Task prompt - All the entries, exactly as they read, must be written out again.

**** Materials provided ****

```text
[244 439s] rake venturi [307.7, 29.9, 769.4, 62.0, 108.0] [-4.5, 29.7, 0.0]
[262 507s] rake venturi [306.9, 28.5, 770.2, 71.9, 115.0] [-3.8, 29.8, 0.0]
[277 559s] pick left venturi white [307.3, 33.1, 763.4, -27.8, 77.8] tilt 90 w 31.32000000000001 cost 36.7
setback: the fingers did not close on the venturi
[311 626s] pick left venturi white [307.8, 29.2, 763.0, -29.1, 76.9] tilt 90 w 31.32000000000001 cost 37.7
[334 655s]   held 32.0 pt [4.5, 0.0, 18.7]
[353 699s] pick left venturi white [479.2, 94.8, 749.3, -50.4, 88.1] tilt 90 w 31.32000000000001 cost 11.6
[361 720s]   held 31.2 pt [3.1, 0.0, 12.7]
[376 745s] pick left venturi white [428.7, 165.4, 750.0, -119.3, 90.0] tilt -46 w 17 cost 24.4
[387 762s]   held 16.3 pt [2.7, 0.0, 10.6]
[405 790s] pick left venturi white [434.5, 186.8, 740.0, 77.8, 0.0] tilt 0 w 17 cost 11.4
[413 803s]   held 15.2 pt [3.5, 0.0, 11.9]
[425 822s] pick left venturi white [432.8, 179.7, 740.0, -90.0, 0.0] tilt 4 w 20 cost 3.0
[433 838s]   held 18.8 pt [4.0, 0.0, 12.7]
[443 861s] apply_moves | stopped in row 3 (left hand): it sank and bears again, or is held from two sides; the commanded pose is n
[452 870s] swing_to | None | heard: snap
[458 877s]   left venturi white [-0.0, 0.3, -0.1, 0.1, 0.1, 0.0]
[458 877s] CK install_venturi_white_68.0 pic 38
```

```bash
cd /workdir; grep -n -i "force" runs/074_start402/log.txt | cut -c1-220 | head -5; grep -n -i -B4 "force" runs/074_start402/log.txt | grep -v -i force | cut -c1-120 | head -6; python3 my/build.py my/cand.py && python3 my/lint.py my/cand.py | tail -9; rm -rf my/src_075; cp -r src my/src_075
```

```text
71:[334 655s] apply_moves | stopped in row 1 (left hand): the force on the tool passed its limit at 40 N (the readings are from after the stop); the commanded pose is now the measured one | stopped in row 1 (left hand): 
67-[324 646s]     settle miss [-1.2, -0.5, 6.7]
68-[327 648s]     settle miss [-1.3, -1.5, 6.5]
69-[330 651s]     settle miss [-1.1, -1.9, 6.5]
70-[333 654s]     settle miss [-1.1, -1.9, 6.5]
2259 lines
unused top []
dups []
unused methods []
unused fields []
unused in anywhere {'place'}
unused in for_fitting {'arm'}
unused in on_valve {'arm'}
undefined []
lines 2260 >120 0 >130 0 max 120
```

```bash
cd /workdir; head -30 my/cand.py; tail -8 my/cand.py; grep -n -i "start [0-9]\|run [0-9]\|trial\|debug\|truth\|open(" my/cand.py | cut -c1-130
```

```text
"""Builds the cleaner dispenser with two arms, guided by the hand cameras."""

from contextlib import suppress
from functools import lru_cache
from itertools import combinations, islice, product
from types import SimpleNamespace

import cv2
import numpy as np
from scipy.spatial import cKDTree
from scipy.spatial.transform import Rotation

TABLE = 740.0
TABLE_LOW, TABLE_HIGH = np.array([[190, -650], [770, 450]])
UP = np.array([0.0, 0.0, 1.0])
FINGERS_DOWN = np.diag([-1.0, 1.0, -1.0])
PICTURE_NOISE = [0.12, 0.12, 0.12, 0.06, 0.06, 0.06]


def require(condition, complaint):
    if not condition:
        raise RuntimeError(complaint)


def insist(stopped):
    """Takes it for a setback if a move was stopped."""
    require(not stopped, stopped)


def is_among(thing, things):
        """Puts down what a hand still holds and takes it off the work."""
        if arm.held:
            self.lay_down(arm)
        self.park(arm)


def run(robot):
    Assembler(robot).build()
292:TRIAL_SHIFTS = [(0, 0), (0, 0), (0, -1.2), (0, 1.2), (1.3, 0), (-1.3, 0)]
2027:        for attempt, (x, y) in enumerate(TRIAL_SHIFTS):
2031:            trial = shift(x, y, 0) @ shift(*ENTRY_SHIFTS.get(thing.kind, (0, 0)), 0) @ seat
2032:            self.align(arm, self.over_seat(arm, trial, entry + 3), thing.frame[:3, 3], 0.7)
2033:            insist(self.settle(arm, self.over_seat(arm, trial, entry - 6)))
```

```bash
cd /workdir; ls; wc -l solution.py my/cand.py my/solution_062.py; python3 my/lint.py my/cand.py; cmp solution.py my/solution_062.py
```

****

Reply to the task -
```text
[244 439s] rake venturi [307.7, 29.9, 769.4, 62.0, 108.0] [-4.5, 29.7, 0.0]
[262 507s] rake venturi [306.9, 28.5, 770.2, 71.9, 115.0] [-3.8, 29.8, 0.0]
[277 559s] pick left venturi white [307.3, 33.1, 763.4, -27.8, 77.8] tilt 90 w 31.32000000000001 cost 36.7
setback: the fingers did not close on the venturi
[311 626s] pick left venturi white [307.8, 29.2, 763.0, -29.1, 76.9] tilt 90 w 31.32000000000001 cost 37.7
[334 655s]   held 32.0 pt [4.5, 0.0, 18.7]
[353 699s] pick left venturi white [479.2, 94.8, 749.3, -50.4, 88.1] tilt 90 w 31.32000000000001 cost 11.6
[361 720s]   held 31.2 pt [3.1, 0.0, 12.7]
[376 745s] pick left venturi white [428.7, 165.4, 750.0, -119.3, 90.0] tilt -46 w 17 cost 24.4
[387 762s]   held 16.3 pt [2.7, 0.0, 10.6]
[405 790s] pick left venturi white [434.5, 186.8, 740.0, 77.8, 0.0] tilt 0 w 17 cost 11.4
[413 803s]   held 15.2 pt [3.5, 0.0, 11.9]
[425 822s] pick left venturi white [432.8, 179.7, 740.0, -90.0, 0.0] tilt 4 w 20 cost 3.0
[433 838s]   held 18.8 pt [4.0, 0.0, 12.7]
[443 861s] apply_moves | stopped in row 3 (left hand): it sank and bears again, or is held from two sides; the commanded pose is n
[452 870s] swing_to | None | heard: snap
[458 877s]   left venturi white [-0.0, 0.3, -0.1, 0.1, 0.1, 0.0]
[458 877s] CK install_venturi_white_68.0 pic 38
```

```bash
cd /workdir; grep -n -i "force" runs/074_start402/log.txt | cut -c1-220 | head -5; grep -n -i -B4 "force" runs/074_start402/log.txt | grep -v -i force | cut -c1-120 | head -6; python3 my/build.py my/cand.py && python3 my/lint.py my/cand.py | tail -9; rm -rf my/src_075; cp -r src my/src_075
```

```text
71:[334 655s] apply_moves | stopped in row 1 (left hand): the force on the tool passed its limit at 40 N (the readings are from after the stop); the commanded pose is now the measured one | stopped in row 1 (left hand): 
67-[324 646s]     settle miss [-1.2, -0.5, 6.7]
68-[327 648s]     settle miss [-1.3, -1.5, 6.5]
69-[330 651s]     settle miss [-1.1, -1.9, 6.5]
70-[333 654s]     settle miss [-1.1, -1.9, 6.5]
2259 lines
unused top []
dups []
unused methods []
unused fields []
unused in anywhere {'place'}
unused in for_fitting {'arm'}
unused in on_valve {'arm'}
undefined []
lines 2260 >120 0 >130 0 max 120
```

```bash
cd /workdir; head -30 my/cand.py; tail -8 my/cand.py; grep -n -i "start [0-9]\|run [0-9]\|trial\|debug\|truth\|open(" my/cand.py | cut -c1-130
```

```text
"""Builds the cleaner dispenser with two arms, guided by the hand cameras."""

from contextlib import suppress
from functools import lru_cache
from itertools import combinations, islice, product
from types import SimpleNamespace

import cv2
import numpy as np
from scipy.spatial import cKDTree
from scipy.spatial.transform import Rotation

TABLE = 740.0
TABLE_LOW, TABLE_HIGH = np.array([[190, -650], [770, 450]])
UP = np.array([0.0, 0.0, 1.0])
FINGERS_DOWN = np.diag([-1.0, 1.0, -1.0])
PICTURE_NOISE = [0.12, 0.12, 0.12, 0.06, 0.06, 0.06]


def require(condition, complaint):
    if not condition:
        raise RuntimeError(complaint)


def insist(stopped):
    """Takes it for a setback if a move was stopped."""
    require(not stopped, stopped)


def is_among(thing, things):
        """Puts down what a hand still holds and takes it off the work."""
        if arm.held:
            self.lay_down(arm)
        self.park(arm)


def run(robot):
    Assembler(robot).build()
292:TRIAL_SHIFTS = [(0, 0), (0, 0), (0, -1.2), (0, 1.2), (1.3, 0), (-1.3, 0)]
2027:        for attempt, (x, y) in enumerate(TRIAL_SHIFTS):
2031:            trial = shift(x, y, 0) @ shift(*ENTRY_SHIFTS.get(thing.kind, (0, 0)), 0) @ seat
2032:            self.align(arm, self.over_seat(arm, trial, entry + 3), thing.frame[:3, 3], 0.7)
2033:            insist(self.settle(arm, self.over_seat(arm, trial, entry - 6)))
```

```bash
cd /workdir; ls; wc -l solution.py my/cand.py my/solution_062.py; python3 my/lint.py my/cand.py; cmp solution.py my/solution_062.py
```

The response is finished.